Field data inversion (“Koenigsee”)

This minimalistic example shows how to use the Refraction Manager to invert a field data set. Here, we consider the Koenigsee data set, which represents classical refraction seismics data set with slightly heterogeneous overburden and some high-velocity bedrock. The data file can be found in the pyGIMLi example data repository.

# We import pyGIMLi and the traveltime module.

import matplotlib.pyplot as plt
import pygimli as pg
import pygimli.physics.traveltime as tt

The helper function pg.getExampleData downloads the data set to a temporary location and loads it. Printing the data reveals that there are 714 data points using 63 sensors (shots and geophones) with the data columns s (shot), g (geophone), and t (traveltime). By default, there is also a validity flag.

data = pg.getExampleData("traveltime/koenigsee.sgt", verbose=True)
print(data)

[::::::::::::::::::::::::::::::::::::: 83% :::::::::::::::::::::::             ] 8193 of 9844 complete
[:::::::::::::::::::::::::::::::::::: 100% ::::::::::::::::::::::::::::::::::::] 9844 of 9844 complete
md5: 641890bb17cb2bdf052cbc348669dfd0
Data: Sensors: 63 data: 714, nonzero entries: ['g', 's', 't', 'valid']

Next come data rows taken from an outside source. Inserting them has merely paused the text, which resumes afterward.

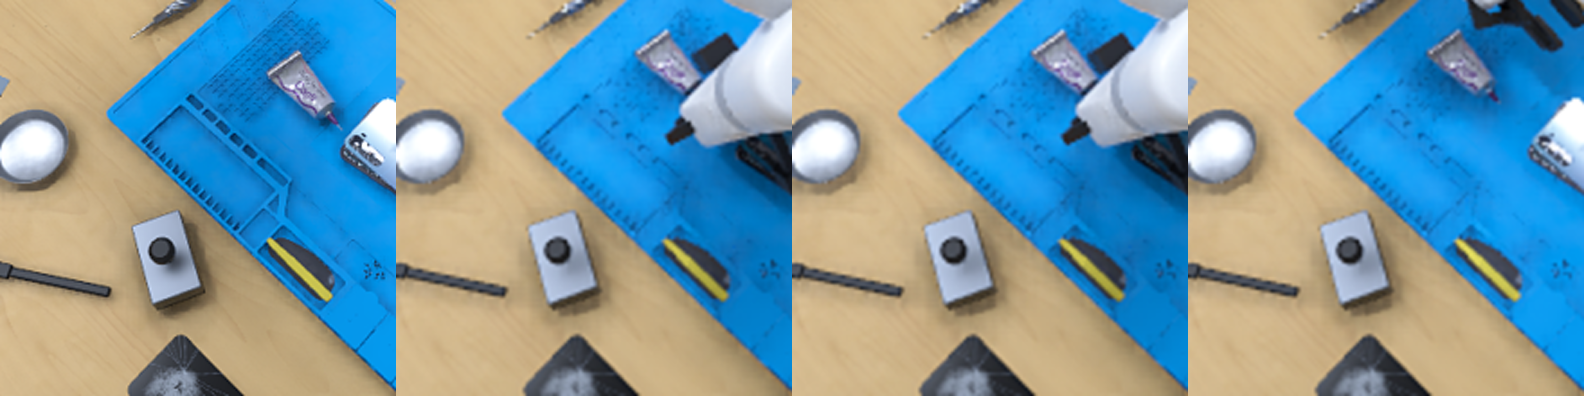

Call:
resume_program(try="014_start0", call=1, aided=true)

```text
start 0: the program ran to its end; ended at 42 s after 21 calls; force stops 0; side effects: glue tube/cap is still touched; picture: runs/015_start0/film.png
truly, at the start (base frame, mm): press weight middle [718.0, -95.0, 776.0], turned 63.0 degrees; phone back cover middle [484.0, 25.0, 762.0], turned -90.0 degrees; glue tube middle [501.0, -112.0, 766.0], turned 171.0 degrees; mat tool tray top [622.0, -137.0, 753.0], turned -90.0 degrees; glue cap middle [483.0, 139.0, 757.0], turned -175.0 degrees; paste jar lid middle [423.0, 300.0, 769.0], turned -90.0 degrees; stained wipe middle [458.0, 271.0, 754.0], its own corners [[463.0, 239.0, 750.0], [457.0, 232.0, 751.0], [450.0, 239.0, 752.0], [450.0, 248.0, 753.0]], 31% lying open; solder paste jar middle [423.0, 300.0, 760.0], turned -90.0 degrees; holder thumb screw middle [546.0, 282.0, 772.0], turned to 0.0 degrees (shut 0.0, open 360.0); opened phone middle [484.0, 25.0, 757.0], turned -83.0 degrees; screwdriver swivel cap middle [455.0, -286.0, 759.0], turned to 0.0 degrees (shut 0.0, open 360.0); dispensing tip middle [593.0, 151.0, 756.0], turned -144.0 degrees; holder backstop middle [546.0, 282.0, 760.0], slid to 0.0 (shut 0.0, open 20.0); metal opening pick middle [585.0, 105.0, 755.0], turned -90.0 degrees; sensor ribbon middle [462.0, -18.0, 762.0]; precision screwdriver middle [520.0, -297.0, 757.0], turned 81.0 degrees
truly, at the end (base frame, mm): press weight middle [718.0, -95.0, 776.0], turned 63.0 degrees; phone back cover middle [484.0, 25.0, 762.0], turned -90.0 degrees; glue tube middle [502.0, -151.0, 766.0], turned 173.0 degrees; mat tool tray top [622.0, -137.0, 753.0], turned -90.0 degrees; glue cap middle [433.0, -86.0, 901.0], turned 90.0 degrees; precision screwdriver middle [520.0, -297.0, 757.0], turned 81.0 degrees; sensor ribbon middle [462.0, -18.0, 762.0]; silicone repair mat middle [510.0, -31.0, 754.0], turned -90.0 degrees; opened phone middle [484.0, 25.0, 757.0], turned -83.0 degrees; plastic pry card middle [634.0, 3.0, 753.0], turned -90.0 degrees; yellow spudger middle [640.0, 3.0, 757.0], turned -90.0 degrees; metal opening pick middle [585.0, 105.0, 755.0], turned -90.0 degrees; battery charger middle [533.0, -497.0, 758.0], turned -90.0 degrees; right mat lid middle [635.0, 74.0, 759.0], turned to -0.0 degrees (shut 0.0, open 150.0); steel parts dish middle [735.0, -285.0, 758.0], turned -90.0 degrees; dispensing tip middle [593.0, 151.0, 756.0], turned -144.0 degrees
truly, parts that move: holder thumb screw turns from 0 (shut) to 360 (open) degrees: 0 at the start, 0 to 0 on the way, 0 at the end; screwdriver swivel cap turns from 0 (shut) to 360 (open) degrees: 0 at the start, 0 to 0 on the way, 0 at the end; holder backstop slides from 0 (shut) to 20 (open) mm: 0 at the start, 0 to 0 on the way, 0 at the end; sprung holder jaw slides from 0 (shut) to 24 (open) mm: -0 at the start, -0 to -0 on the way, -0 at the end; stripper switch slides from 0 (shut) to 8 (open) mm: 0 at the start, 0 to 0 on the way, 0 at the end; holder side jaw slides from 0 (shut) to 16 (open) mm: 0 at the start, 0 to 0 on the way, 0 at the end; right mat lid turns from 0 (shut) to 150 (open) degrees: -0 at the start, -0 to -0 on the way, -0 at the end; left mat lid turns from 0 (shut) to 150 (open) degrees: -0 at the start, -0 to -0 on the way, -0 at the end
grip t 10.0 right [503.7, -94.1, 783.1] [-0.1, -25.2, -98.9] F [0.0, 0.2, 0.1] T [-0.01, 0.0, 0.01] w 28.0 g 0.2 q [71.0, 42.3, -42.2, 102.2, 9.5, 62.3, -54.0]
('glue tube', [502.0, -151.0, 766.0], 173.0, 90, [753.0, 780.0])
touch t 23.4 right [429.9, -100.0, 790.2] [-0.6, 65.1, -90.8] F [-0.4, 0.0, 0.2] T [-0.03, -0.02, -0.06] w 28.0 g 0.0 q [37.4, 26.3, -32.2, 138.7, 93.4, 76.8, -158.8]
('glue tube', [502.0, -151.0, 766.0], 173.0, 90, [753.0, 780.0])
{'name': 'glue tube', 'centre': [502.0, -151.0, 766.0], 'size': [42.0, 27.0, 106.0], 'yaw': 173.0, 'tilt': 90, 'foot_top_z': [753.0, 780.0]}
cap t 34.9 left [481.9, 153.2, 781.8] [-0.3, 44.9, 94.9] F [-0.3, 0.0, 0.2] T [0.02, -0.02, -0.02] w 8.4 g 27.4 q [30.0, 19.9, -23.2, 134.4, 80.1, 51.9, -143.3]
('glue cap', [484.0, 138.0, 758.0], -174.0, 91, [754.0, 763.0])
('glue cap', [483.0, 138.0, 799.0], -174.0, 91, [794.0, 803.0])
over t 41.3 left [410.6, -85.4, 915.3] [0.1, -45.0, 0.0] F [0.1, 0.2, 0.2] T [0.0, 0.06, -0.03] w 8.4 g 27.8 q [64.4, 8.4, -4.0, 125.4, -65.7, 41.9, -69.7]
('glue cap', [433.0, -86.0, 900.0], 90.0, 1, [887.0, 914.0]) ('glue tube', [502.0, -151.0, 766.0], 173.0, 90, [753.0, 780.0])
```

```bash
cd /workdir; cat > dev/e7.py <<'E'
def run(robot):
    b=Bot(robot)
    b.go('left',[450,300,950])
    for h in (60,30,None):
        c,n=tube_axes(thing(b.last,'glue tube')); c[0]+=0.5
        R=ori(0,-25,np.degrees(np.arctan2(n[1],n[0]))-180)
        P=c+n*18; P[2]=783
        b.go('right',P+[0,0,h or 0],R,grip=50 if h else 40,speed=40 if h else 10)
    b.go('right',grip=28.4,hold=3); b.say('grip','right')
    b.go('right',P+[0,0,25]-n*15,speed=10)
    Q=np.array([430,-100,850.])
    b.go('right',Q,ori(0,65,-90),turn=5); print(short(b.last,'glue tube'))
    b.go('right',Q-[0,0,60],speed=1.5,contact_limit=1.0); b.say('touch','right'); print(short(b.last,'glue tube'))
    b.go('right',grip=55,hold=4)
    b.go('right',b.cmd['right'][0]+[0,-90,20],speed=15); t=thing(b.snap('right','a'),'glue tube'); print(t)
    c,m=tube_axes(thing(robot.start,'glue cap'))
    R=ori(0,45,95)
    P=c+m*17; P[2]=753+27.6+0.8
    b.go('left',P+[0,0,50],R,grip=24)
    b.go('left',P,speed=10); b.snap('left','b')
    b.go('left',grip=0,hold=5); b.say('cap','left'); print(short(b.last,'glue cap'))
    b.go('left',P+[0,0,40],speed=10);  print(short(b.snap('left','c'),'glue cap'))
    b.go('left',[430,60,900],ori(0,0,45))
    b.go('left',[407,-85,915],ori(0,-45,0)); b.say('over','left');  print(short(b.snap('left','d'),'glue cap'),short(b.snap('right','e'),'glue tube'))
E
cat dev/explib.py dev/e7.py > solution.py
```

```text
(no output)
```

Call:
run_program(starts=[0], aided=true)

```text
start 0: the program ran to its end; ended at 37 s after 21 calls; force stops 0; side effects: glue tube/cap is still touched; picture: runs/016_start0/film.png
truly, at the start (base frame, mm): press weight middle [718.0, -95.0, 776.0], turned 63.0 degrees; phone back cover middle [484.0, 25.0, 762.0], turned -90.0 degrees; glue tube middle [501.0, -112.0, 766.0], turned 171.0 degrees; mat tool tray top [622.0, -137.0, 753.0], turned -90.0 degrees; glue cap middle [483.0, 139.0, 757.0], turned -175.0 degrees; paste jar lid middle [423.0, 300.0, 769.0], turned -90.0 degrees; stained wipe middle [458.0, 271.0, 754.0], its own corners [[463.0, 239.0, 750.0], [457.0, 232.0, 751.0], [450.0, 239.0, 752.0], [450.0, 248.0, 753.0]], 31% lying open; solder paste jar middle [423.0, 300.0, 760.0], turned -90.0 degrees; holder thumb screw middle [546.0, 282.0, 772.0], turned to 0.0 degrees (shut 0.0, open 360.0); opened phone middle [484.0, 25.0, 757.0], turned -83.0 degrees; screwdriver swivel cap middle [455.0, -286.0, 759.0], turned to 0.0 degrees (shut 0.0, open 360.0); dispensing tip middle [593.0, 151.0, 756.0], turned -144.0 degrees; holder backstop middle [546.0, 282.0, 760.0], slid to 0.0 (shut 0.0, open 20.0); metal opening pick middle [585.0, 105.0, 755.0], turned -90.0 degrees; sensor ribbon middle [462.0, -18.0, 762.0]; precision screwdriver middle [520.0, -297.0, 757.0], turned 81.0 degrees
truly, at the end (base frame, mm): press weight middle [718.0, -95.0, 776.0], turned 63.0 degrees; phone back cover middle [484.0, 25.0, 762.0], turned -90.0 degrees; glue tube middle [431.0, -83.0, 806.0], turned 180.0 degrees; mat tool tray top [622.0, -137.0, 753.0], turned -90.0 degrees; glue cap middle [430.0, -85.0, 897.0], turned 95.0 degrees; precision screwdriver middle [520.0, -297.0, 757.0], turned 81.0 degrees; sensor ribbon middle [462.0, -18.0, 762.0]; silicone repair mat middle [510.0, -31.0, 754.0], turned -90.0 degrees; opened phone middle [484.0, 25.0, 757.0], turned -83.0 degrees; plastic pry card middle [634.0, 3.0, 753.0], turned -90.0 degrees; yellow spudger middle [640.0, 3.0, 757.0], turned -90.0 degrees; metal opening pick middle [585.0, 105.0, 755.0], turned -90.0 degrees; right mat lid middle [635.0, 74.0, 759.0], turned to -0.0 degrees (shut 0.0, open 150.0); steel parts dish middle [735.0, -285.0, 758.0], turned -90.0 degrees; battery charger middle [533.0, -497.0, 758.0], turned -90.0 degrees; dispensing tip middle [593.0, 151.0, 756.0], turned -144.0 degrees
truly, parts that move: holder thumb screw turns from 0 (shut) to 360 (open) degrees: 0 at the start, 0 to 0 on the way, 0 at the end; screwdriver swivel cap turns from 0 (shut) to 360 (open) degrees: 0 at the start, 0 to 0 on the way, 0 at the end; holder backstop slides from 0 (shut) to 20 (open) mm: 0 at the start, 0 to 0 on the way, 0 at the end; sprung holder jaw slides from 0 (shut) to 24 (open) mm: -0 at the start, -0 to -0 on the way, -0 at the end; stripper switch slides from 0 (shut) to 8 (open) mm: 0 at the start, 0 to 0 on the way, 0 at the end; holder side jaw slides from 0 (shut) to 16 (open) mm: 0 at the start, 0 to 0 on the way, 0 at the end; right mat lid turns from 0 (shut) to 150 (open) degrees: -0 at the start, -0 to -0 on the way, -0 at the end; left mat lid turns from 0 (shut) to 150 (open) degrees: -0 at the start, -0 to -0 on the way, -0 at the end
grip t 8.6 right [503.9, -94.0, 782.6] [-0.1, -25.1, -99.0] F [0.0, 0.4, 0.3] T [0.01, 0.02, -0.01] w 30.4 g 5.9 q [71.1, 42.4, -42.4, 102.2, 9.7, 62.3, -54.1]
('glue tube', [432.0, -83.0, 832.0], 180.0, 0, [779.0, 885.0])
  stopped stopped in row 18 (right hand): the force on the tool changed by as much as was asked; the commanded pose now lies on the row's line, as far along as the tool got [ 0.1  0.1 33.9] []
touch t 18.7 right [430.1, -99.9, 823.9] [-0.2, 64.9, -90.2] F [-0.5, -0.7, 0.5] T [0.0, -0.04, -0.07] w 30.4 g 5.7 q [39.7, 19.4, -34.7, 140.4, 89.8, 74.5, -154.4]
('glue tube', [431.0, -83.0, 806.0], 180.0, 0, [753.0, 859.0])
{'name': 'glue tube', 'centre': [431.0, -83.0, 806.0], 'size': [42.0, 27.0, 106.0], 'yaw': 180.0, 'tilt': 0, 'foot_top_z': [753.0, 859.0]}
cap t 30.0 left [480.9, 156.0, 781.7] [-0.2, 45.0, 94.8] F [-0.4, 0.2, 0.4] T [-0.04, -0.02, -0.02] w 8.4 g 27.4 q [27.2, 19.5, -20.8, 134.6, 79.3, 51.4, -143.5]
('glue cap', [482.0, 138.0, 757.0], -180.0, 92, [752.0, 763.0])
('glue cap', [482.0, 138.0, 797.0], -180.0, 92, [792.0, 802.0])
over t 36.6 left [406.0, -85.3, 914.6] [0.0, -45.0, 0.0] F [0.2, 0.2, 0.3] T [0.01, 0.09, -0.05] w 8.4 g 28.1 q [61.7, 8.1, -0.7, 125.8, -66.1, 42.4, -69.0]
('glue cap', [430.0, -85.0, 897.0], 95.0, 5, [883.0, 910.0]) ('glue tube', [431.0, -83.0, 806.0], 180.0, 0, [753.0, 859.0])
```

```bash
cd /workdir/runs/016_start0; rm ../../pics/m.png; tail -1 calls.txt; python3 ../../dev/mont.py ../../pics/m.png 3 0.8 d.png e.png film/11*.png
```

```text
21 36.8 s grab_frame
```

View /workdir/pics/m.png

Let’s have a look at the data in the form of traveltime curves.

fig, ax = plt.subplots()
lines = tt.drawFirstPicks(ax, data)

We initialize the refraction manager.

mgr = tt.TravelTimeManager(data)

# Alternatively, one can plot a matrix plot of apparent velocities which is the
# more general function also making sense for crosshole data.

ax, cbar = mgr.showData()

Finally, we call the invert method and plot the result.The mesh is created based on the sensor positions on-the-fly.

mgr.invert(secNodes=3, paraMaxCellSize=5.0,
           zWeight=0.2, vTop=500, vBottom=5000, verbose=1)

fop: <pygimli.physics.traveltime.modelling.TravelTimeDijkstraModelling object at 0x7f0d12180f40>
Data transformation: Identity transform
Model transformation (cumulative):
         0 Logarithmic LU transform, lower bound 0.0, upper bound 0.0
min/max (data): 3.5e-04/0.03
min/max (error): 3%/3%
min/max (start model): 2.0e-04/0.002
--------------------------------------------------------------------------------
inv.iter 0 ... chi² =  156.33
--------------------------------------------------------------------------------
inv.iter 1 ... chi² =   12.31 (dPhi = 91.50%) lam: 20.0
--------------------------------------------------------------------------------
inv.iter 2 ... chi² =    8.91 (dPhi = 27.37%) lam: 20.0
--------------------------------------------------------------------------------
inv.iter 3 ... chi² =    6.65 (dPhi = 24.90%) lam: 20.0
--------------------------------------------------------------------------------
inv.iter 4 ... chi² =    5.97 (dPhi = 9.74%) lam: 20.0
--------------------------------------------------------------------------------
inv.iter 5 ... chi² =    5.77 (dPhi = 3.11%) lam: 20.0
--------------------------------------------------------------------------------
inv.iter 6 ... chi² =    5.61 (dPhi = 2.58%) lam: 20.0
--------------------------------------------------------------------------------
inv.iter 7 ... chi² =    4.68 (dPhi = 15.28%) lam: 20.0
--------------------------------------------------------------------------------
inv.iter 8 ... chi² =    4.24 (dPhi = 8.77%) lam: 20.0
--------------------------------------------------------------------------------
inv.iter 9 ... chi² =    3.95 (dPhi = 6.13%) lam: 20.0
--------------------------------------------------------------------------------
inv.iter 10 ... chi² =    3.77 (dPhi = 4.11%) lam: 20.0
--------------------------------------------------------------------------------
inv.iter 11 ... chi² =    3.69 (dPhi = 1.82%) lam: 20.0
################################################################################
#                Abort criterion reached: dPhi = 1.82 (< 2.0%)                 #
################################################################################

1090 [863.9110357958974,...,2658.608027494803]

Look at the fit between measured (crosses) and modelled (lines) traveltimes.

mgr.showFit(firstPicks=True)

You can plot only the model and customize with a bunch of keywords

ax, cbar = mgr.showResult(logScale=False, cMin=500, cMax=3000, cMap="plasma_r",
                          coverage=mgr.standardizedCoverage())
rays = mgr.drawRayPaths(ax=ax, color="k", lw=0.3, alpha=0.5)

# mgr.coverage() yields the ray coverage in m and standardizedCoverage as 0/1

You can play around with the gradient starting model (vTop and vBottom arguments) and the regularization strength lam and customize the mesh.